The prevailing evil of the present day is extravagance. I know very well that the old are too prone to preach about modern degeneracy, whether they have cause or not; but, laugh as we may at the sage advice of our fathers, it is too plain that our present expensive habits are productive of much domestic unhappiness, and injurious to public prosperity. Our wealthy people copy all the foolish and extravagant caprice of European fashion, without considering that we have not their laws of inheritance among us; and that our frequent changes of policy render property far more precarious here than in the old world. However, it is not to the rich I would speak. They have an undoubted right to spend their thousands as they please; and if they spend them ridiculously, it is consoling to reflect that they must, in some way or other, benefit the poorer classes. People of moderate fortunes have likewise an unquestioned right to dispose of their hundreds as they please; but I would ask, Is it wise to risk your happiness in a foolish attempt to keep up with the opulent? Of what use is the effort which takes so much of your time, and all of your income? Nay, if any unexpected change in affairs should deprive you of a few yearly hundreds, you will find your expenses have exceeded your income; thus the foundation of an accumulating debt will be laid, and your family will have formed habits but poorly calculated to save you from the threatened ruin. Not one valuable friend will be gained by living beyond your means, and old age will be left to comparative, if not to utter poverty.

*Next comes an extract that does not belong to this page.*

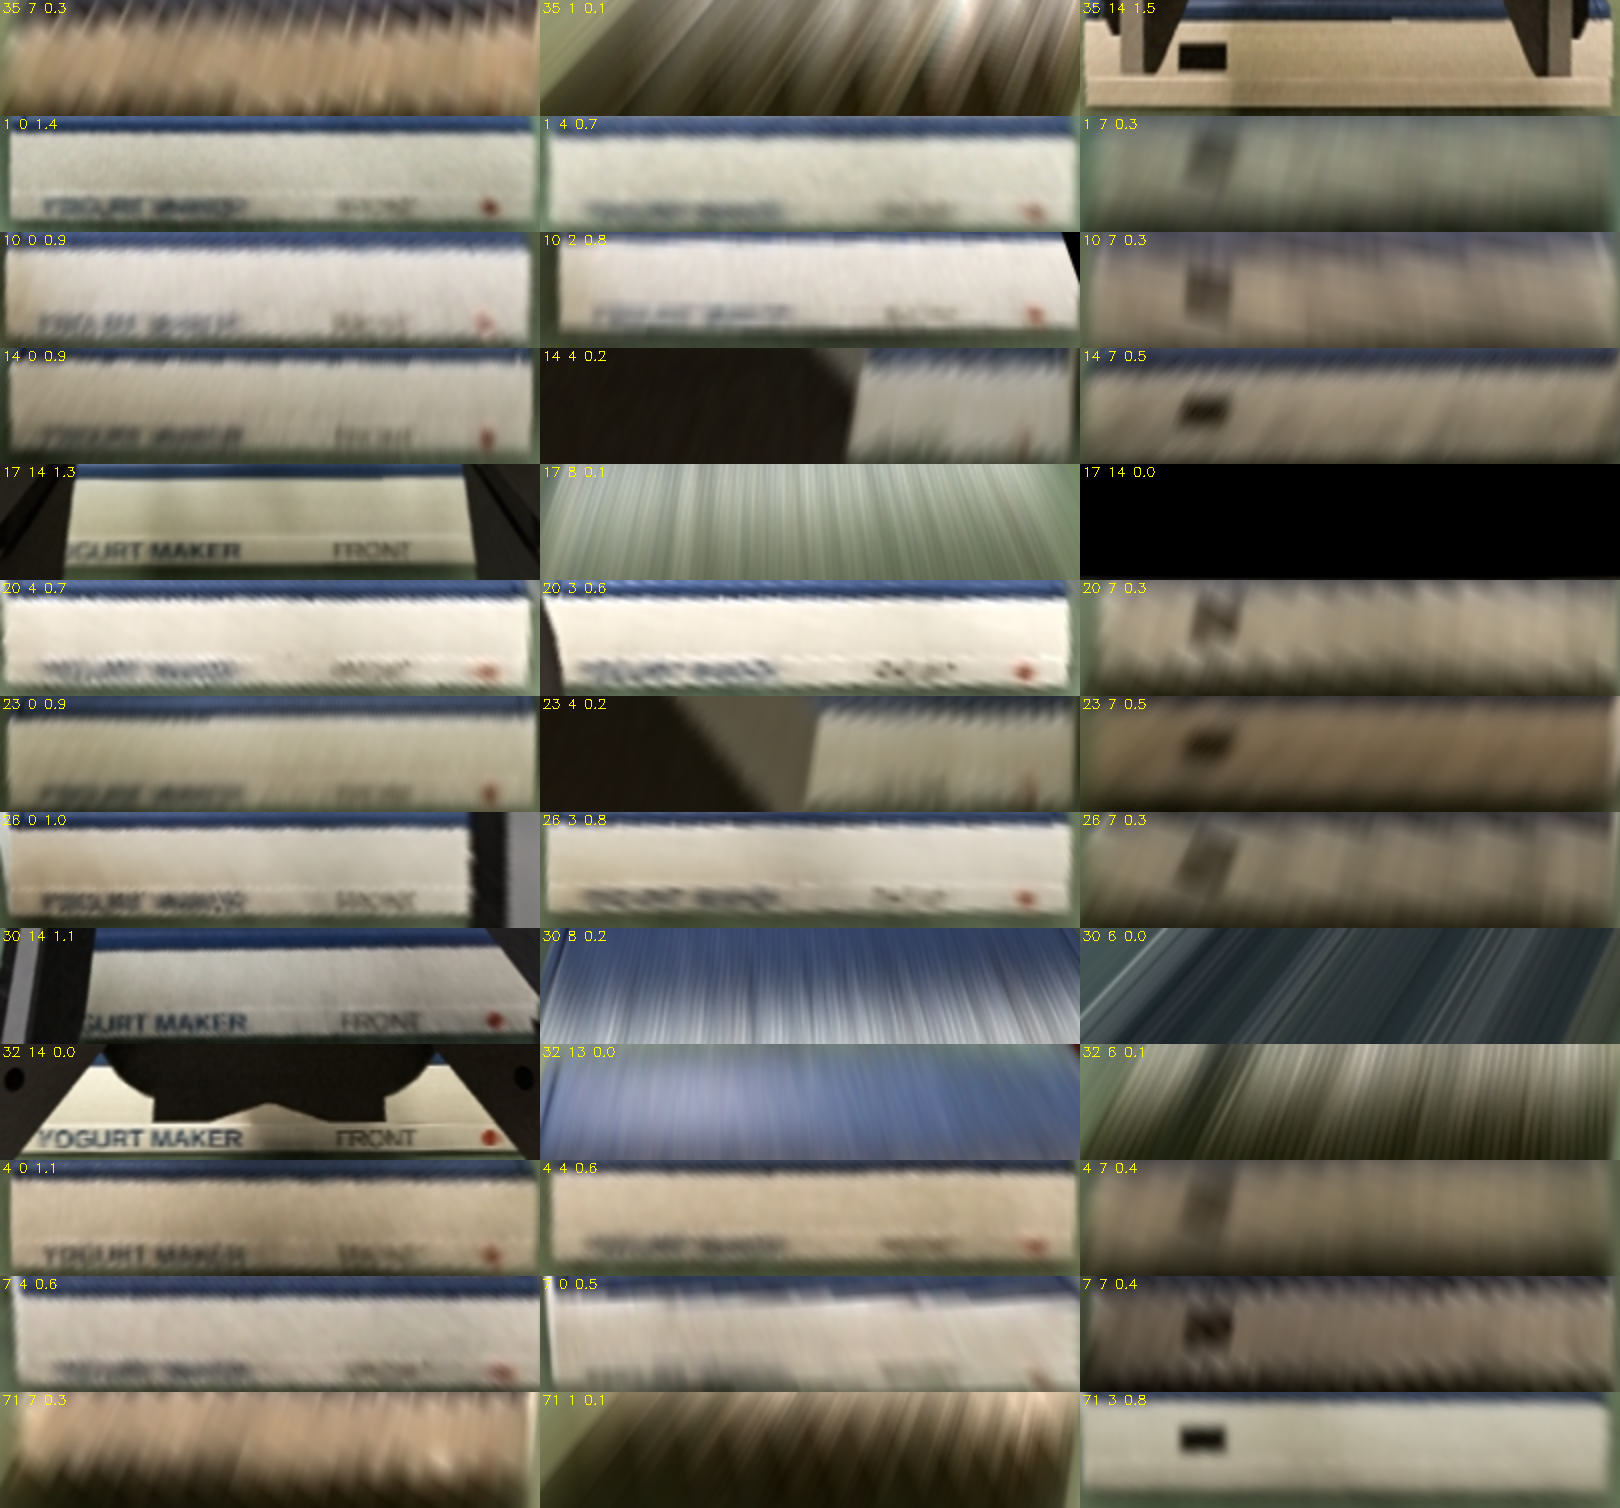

There is nothing in which the extravagance of the present day strikes me so forcibly as the manner in which our young people of moderate fortune furnish their houses.
A few weeks since, I called upon a farmer’s daughter, who had lately married a young physician of moderate talents, and destitute of fortune. Her father had given her, at her marriage, all he ever expected to give her: viz. two thousand dollars. Yet the lower part of her house was furnished with as much splendor as we usually find among the wealthiest. The whole two thousand had been expended upon Brussels carpets, alabaster vases, mahogany chairs, and marble tables. I afterwards learned that the more useful household utensils had been forgotten; and that, a few weeks after her wedding, she was actually obliged to apply to her husband for money to purchase baskets, iron spoons, clothes-lines, &c.; and her husband, made irritable by the want of money, pettishly demanded why she had bought so many things they did not want. Did the doctor gain any patients, or she a single friend, by offering their visiters water in richly-cut glass tumblers, or serving them with costly damask napkins, instead of plain soft towels? No; their foolish vanity made them less happy, and no more respectable.
Had the young lady been content with Kidderminster carpets, and tasteful vases of her own making, she might have put one thousand dollars at interest; and had she obtained six per cent., it would have clothed her as well as the wife of any man, who depends merely upon his own industry, ought to be clothed. This would have saved much domestic disquiet; for, after all, human nature is human nature; and a wife is never better beloved, because she teases for money.